Successful Petition Drive Would Put Cross Back on L.A. County Seal
by Allie Martin and Jody Brown
September 27, 2004
(AgapePress) - The battle to keep a cross on the Los Angeles County seal is still being waged.Last week, by a 3-2 vote -- and in an effort to avoid a threatened lawsuit -- L.A. County supervisors voted to remove a small cross from the official county seal. The threat of the lawsuit came from the American Civil Liberties Union (ACLU), which stated it was offended by the inclusion of a religious symbol in a government emblem and demanded the seal be redesigned, omitting the cross.
Now the Thomas More Law Center is mounting a petition drive to reinstate the original seal. Richard Thompson, who is with the Michigan-based legal group, says a majority of the L.A. County supervisors acted like puppets of the ACLU.
"We said that by removing the cross from the seal, they were showing a hostility towards Christians and Christian symbols and the history of Los Angeles County, which has a lot to do with the [Catholic] missions that were there for centuries."
As Thompson explains, a petition drive is under way to reverse that vote.
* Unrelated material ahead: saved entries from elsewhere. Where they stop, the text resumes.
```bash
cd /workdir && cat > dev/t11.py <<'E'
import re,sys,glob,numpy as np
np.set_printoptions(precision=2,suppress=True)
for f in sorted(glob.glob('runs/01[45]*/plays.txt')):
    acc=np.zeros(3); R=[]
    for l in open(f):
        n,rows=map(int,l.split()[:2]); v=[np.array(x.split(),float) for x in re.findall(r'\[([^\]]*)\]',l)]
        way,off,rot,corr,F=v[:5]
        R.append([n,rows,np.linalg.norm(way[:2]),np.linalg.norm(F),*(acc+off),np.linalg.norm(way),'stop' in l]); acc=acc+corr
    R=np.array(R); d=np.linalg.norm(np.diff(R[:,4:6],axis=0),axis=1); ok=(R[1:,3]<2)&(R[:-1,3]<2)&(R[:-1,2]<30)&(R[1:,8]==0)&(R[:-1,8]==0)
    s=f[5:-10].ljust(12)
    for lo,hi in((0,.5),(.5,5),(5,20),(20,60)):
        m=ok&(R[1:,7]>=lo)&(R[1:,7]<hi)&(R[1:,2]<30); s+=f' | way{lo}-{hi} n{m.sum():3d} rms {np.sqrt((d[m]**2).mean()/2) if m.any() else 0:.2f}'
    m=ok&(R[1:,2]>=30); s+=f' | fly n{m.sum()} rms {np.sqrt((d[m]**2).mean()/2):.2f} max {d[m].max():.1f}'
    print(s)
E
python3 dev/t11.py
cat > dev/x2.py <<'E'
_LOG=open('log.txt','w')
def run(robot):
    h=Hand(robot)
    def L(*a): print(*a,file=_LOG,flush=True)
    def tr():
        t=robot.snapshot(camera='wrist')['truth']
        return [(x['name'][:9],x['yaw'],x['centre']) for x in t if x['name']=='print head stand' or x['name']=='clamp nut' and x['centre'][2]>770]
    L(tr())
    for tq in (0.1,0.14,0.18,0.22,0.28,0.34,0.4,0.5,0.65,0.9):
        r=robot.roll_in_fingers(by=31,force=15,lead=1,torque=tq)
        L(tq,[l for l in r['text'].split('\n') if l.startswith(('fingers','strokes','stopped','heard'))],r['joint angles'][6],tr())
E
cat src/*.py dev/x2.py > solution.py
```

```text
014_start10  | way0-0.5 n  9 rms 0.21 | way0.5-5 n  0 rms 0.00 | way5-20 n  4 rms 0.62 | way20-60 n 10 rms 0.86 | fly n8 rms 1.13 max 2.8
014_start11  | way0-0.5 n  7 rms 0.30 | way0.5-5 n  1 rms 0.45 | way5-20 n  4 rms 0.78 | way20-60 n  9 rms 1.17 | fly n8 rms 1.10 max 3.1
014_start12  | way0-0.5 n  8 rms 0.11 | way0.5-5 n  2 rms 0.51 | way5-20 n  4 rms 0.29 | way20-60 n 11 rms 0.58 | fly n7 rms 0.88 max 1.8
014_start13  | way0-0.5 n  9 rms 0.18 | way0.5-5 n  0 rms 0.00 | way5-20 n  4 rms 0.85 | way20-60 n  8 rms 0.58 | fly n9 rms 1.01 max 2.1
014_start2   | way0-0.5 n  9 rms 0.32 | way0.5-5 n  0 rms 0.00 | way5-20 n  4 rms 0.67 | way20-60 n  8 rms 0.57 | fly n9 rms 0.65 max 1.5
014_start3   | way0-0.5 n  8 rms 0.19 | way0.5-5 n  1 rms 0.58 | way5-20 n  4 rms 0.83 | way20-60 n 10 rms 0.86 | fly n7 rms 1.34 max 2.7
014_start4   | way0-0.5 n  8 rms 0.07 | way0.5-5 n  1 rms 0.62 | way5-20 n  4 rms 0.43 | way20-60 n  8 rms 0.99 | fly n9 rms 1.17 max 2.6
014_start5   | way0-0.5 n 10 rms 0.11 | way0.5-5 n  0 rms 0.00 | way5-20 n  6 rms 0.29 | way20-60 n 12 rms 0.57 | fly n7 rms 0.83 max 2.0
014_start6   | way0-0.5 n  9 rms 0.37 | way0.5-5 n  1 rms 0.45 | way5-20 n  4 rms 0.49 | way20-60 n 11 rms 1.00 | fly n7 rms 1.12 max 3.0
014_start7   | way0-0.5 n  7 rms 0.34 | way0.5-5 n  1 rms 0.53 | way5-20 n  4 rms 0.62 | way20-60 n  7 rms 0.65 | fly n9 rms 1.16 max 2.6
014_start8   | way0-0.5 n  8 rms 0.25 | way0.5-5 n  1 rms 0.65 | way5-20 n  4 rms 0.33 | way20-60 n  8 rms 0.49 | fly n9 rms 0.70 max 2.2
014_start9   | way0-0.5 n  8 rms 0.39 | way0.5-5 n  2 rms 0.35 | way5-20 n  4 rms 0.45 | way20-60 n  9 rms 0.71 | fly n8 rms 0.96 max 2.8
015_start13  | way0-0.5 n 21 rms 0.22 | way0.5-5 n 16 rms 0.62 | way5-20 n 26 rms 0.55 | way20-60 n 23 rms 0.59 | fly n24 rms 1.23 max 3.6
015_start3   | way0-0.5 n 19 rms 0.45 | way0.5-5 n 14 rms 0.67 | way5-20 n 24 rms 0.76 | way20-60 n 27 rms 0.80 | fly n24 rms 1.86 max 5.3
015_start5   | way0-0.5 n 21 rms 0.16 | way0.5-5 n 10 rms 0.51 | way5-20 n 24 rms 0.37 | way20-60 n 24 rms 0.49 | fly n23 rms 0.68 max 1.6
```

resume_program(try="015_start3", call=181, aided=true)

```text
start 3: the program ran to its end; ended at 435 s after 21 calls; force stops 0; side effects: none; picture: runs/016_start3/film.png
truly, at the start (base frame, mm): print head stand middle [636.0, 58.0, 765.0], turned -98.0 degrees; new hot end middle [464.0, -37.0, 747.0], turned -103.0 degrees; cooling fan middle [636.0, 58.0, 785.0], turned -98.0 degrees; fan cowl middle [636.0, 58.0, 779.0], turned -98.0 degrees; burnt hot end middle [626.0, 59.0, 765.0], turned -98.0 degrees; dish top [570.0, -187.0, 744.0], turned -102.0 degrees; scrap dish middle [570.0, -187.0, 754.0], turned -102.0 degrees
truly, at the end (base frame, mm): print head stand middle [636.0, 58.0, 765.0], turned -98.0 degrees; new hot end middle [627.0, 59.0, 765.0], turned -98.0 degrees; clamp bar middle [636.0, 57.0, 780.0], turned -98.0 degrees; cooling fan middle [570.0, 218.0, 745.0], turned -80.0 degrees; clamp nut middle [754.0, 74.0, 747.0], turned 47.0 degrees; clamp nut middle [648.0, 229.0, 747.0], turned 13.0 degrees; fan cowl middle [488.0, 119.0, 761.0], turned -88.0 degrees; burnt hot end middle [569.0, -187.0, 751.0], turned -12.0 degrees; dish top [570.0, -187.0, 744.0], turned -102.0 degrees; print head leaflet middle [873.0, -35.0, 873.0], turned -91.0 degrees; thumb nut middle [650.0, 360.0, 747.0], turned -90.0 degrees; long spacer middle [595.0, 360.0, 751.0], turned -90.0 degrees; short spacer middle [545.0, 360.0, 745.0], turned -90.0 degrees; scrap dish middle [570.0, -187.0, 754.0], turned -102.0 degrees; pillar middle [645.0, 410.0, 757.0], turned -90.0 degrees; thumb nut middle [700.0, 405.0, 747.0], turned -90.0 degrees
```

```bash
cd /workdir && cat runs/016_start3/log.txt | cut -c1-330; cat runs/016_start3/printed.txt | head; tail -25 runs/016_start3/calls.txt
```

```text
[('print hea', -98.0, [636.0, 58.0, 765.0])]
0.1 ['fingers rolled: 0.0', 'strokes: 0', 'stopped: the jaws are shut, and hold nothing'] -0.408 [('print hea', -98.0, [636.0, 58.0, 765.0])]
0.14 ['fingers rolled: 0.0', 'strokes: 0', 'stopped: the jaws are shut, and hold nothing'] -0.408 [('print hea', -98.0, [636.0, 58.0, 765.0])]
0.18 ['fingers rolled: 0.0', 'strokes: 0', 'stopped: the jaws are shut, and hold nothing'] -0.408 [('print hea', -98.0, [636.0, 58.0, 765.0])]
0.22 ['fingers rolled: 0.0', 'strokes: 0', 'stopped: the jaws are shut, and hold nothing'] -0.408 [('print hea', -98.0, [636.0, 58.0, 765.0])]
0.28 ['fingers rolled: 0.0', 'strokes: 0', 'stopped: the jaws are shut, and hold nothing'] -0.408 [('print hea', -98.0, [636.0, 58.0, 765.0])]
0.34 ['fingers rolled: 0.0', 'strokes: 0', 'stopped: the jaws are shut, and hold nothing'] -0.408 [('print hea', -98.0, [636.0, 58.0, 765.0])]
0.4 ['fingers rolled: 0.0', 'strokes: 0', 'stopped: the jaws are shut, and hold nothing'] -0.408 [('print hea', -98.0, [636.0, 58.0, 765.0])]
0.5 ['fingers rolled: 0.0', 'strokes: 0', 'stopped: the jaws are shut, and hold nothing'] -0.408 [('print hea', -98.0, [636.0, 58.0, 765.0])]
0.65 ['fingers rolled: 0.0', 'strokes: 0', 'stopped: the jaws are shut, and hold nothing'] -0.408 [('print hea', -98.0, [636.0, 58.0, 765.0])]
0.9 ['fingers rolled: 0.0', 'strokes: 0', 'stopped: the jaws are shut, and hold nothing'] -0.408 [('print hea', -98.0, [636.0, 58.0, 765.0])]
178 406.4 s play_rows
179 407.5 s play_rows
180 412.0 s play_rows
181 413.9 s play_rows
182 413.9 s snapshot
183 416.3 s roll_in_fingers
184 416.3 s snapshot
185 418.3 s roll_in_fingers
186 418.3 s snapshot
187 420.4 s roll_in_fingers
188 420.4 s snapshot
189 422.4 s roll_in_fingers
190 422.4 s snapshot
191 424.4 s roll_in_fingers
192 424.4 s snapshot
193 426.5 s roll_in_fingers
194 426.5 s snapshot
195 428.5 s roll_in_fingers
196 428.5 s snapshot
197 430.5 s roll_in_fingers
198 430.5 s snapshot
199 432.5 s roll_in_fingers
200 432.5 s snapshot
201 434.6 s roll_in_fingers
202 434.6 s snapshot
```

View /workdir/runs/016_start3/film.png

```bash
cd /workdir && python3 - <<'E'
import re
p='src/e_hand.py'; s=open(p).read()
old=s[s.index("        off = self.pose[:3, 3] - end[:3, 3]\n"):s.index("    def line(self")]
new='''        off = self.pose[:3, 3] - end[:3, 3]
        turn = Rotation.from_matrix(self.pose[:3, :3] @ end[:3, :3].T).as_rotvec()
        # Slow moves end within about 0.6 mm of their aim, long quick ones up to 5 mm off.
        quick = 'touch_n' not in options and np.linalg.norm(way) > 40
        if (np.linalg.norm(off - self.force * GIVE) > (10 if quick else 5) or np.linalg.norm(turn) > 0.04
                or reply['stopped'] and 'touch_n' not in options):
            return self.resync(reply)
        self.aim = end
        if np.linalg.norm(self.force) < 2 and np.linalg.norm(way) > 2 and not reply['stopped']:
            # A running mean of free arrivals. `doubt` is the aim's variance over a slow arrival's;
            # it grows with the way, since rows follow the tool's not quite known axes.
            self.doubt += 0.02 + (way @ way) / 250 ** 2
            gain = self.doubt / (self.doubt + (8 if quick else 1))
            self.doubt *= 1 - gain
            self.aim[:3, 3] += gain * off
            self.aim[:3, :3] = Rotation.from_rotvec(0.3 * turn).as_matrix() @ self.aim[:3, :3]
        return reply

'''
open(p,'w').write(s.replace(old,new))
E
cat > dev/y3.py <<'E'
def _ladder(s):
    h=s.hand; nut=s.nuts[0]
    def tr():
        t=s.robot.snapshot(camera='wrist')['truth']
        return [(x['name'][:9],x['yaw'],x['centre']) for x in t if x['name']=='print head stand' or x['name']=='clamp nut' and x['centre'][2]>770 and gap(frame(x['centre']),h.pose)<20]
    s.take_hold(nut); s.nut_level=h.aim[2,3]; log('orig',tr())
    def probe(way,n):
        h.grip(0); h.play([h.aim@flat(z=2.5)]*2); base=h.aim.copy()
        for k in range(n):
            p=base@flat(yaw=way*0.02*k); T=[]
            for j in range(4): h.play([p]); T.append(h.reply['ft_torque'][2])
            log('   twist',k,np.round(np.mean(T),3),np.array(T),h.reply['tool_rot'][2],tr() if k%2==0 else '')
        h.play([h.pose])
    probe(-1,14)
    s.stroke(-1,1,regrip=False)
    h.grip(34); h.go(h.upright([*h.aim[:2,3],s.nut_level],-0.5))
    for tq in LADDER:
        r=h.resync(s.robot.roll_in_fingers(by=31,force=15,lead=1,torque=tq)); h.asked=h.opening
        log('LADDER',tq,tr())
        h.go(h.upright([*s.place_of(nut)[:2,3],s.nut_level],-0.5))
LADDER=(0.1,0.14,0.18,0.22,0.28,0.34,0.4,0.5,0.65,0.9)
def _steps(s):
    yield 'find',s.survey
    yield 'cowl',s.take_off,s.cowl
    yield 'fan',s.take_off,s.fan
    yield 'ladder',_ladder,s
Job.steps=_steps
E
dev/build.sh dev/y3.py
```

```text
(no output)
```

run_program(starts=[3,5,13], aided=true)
If successful, the citizens' movement would change the law in the county to allow the cross to remain on the seal and to take away the power of the County Board of Supervisors from changing the seal. "They will put the power in the voters of the county to amend the seal if they ever choose to do that," he says.
The Law Center, which had filed an application for a restraining order against the change, maintains the supervisors knew the pending petition drive had overwhelming public support. Consequently, they hastened their vote on the new seal, hoping to "sabotage the petition drive and thwart the will of the people," the Center states.
Robert Muise of the Law Center finds the supervisors' actions indicative of a bias against Christians. "It is remarkable that county officials would be so willing to waste taxpayer money and needlessly expend municipal resources to push ahead with this new seal while this litigation [the restraining order] is pending," he says. "This just further highlights the lengths they will go to advance their anti-Christian agenda."
Those who support the original county seal have until March 1, 2005, to collect 341,000 valid signatures to force the board of supervisors to adopt an ordinance which would require that the original seal with the cross remain the official symbol of the county.